Quark. "electronic cash" ist eine allgemeine Kategorie, hat nix (mehr) 
mit irgend einem deutschen System zu tun. Gemeint ist natürlich die 
Kartenzahlung im weitesten Sinne, also mit EC-Karte (die es ja noch 
gibt), Maestro ... und div. Kreditkarten.

Sowas ist gemeint: 
https://www.telecash.de/produkte-services/terminals/automaten/opp-c60/

Aber eben nicht gerade preiswert.

Der Automat soll für eine Selbstbedienungs-Autowaschanlage nach 
Programmwahl und Bezahlung Zettel ("Coupons") mit Zifferncodes 
auswerfen.
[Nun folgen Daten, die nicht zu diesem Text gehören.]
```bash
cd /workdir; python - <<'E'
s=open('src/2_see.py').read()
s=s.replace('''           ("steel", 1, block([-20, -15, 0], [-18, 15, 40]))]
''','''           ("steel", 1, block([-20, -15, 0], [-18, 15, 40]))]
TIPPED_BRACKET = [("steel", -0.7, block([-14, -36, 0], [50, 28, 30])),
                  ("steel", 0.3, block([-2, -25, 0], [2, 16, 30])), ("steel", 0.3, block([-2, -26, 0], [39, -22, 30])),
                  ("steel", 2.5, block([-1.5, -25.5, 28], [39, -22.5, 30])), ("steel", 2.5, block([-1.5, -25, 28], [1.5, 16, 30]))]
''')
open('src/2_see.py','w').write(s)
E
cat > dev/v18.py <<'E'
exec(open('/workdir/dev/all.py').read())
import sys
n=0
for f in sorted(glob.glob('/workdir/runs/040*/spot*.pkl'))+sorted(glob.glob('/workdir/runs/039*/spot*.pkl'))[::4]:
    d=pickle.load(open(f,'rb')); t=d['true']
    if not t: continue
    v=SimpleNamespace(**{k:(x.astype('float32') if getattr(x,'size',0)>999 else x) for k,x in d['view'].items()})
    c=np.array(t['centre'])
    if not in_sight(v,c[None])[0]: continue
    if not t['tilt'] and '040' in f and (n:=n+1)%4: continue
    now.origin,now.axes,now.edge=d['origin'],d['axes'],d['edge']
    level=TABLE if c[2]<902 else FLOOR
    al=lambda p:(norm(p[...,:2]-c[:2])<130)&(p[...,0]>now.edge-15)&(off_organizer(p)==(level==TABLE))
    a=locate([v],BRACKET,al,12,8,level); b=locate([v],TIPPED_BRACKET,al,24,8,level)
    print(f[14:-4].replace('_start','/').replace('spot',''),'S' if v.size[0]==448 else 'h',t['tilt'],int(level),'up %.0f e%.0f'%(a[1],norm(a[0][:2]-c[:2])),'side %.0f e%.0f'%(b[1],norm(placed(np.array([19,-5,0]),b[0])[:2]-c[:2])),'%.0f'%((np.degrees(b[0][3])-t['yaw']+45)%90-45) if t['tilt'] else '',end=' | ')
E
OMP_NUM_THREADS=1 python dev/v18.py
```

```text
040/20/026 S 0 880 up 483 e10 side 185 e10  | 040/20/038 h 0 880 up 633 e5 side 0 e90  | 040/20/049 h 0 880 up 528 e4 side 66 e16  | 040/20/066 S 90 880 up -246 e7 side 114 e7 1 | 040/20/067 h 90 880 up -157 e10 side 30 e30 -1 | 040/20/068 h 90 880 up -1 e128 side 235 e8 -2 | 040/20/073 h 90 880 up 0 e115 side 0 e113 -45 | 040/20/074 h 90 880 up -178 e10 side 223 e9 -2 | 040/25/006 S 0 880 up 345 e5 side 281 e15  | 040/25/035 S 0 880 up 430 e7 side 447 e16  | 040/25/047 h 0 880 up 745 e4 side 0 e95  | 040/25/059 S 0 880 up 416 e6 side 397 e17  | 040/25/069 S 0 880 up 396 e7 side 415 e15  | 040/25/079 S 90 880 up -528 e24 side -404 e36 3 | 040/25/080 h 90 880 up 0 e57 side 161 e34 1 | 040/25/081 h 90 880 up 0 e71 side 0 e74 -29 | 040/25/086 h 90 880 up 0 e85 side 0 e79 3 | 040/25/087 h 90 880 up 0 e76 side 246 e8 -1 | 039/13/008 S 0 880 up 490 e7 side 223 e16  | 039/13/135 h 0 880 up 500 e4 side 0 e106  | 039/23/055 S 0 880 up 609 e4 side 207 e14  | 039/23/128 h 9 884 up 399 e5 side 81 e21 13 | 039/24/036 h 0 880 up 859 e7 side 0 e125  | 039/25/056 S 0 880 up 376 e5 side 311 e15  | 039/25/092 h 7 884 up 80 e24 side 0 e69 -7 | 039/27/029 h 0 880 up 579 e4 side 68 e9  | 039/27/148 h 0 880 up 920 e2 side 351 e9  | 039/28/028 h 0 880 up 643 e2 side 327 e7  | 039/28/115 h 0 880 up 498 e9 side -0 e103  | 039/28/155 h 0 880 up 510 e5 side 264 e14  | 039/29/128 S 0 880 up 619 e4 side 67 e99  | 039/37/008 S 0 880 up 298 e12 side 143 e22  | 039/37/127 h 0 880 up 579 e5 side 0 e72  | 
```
Natürlich gibt es auch vom Herstller der Waschanlage einen 
Automaten, der kostet aber schlappe 17.000,- und bindet den Betreiber an 
einen Bezahldinst, der 2,5% abzockt.

Also sieht man sich nach Alternativen um, von denen Selberbauen eine 
ist: Ein MC mit Display, einige vandalenfeste Taster zur Wahl des 
Wachprogrammes, ein Bondrucker und der (gebrauchte) EC-Reader in einem 
Edelstahl-Gehäuse vom Örtlichen Metallbauer kommen zusammen auf weniger 
als 1000,-

Bleibt das Problem der Konfiguration/Anbindung des (gebrauchten) 
Kartenlesers ...

: Bearbeitet durch User
von Frank E. (Firma: Q3) (qualidat)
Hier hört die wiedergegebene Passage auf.